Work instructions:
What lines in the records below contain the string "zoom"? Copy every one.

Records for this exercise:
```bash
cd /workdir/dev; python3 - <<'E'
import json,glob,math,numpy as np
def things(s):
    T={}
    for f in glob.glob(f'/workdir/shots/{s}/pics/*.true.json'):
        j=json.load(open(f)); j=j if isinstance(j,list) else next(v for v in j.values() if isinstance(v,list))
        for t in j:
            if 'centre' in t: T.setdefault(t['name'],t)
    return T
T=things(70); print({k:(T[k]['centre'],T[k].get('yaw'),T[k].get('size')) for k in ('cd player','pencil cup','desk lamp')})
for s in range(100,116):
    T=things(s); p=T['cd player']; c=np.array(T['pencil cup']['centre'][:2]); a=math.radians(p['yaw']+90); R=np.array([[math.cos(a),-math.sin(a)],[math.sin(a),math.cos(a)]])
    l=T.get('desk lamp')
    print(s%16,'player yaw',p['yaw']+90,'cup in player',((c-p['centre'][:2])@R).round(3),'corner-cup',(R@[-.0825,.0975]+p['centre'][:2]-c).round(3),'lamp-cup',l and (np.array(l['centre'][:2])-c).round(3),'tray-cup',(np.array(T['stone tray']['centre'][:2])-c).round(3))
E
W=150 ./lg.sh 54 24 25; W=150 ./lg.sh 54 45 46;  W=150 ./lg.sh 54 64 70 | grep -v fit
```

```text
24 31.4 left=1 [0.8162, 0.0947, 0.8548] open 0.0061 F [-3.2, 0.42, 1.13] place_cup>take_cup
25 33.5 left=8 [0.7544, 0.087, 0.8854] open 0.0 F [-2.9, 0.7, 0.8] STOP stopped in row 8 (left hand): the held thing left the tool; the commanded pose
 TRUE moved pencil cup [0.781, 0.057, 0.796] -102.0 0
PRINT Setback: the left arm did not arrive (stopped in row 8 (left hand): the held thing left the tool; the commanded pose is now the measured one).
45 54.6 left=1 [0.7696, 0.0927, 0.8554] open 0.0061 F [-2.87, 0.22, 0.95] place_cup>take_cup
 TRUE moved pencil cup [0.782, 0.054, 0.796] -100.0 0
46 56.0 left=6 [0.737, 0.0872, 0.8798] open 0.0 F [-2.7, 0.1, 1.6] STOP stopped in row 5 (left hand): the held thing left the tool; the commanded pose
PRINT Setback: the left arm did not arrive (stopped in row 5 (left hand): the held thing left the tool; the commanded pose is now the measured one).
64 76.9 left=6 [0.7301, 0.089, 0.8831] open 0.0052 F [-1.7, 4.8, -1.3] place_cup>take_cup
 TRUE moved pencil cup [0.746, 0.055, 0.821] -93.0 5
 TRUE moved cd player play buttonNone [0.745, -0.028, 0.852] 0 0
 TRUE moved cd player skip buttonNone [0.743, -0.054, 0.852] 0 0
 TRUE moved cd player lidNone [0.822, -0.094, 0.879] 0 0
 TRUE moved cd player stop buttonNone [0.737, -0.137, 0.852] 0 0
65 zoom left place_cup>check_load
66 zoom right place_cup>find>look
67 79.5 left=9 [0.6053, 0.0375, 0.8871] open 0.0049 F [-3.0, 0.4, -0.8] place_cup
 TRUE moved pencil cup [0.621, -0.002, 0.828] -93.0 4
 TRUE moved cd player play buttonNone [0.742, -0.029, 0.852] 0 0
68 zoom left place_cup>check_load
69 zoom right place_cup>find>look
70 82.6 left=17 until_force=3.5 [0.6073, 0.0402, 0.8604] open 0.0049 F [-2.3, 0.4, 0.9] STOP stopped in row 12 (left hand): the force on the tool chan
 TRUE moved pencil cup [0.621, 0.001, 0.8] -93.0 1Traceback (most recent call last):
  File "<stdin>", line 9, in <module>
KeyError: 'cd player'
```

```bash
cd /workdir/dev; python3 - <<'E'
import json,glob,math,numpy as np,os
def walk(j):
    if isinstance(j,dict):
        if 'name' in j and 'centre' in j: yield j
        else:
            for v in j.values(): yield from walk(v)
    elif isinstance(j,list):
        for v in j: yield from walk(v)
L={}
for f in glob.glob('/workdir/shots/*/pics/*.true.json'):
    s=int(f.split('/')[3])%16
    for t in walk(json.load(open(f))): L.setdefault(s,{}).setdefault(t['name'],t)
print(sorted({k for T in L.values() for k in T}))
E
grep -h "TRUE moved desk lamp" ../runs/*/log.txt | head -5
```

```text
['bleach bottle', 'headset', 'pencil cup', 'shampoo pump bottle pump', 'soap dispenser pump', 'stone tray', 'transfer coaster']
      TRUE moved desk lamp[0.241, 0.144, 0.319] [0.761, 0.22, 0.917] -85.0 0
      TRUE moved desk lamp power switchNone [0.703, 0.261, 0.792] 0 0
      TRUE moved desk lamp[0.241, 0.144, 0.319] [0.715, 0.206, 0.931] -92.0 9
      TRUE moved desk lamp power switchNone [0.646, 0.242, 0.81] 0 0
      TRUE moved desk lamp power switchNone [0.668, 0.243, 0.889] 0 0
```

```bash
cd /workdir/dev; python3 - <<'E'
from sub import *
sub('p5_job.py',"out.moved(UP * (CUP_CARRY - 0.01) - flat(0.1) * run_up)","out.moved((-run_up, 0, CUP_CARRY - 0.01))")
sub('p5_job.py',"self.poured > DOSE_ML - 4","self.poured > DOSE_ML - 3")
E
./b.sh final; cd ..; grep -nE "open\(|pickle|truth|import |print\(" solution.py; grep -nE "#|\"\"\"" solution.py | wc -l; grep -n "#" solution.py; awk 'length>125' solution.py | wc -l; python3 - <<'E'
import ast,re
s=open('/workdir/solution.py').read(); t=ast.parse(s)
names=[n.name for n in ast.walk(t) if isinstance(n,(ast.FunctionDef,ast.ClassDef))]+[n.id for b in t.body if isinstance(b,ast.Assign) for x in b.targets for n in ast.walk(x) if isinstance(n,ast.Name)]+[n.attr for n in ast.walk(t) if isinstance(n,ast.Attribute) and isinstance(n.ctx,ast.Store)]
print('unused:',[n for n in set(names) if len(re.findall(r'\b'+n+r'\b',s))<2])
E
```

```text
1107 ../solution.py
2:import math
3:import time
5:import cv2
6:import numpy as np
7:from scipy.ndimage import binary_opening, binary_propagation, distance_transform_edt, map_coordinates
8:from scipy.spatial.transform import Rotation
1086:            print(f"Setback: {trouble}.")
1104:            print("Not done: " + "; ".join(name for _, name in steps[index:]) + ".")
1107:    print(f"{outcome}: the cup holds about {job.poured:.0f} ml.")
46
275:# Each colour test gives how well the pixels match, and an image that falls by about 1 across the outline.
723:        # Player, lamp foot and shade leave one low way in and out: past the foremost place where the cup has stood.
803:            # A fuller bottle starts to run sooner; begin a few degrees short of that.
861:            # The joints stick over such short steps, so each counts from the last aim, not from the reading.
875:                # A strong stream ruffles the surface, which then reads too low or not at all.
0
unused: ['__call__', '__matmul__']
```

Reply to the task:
65 zoom left place_cup>check_load
66 zoom right place_cup>find>look
68 zoom left place_cup>check_load
69 zoom right place_cup>find>look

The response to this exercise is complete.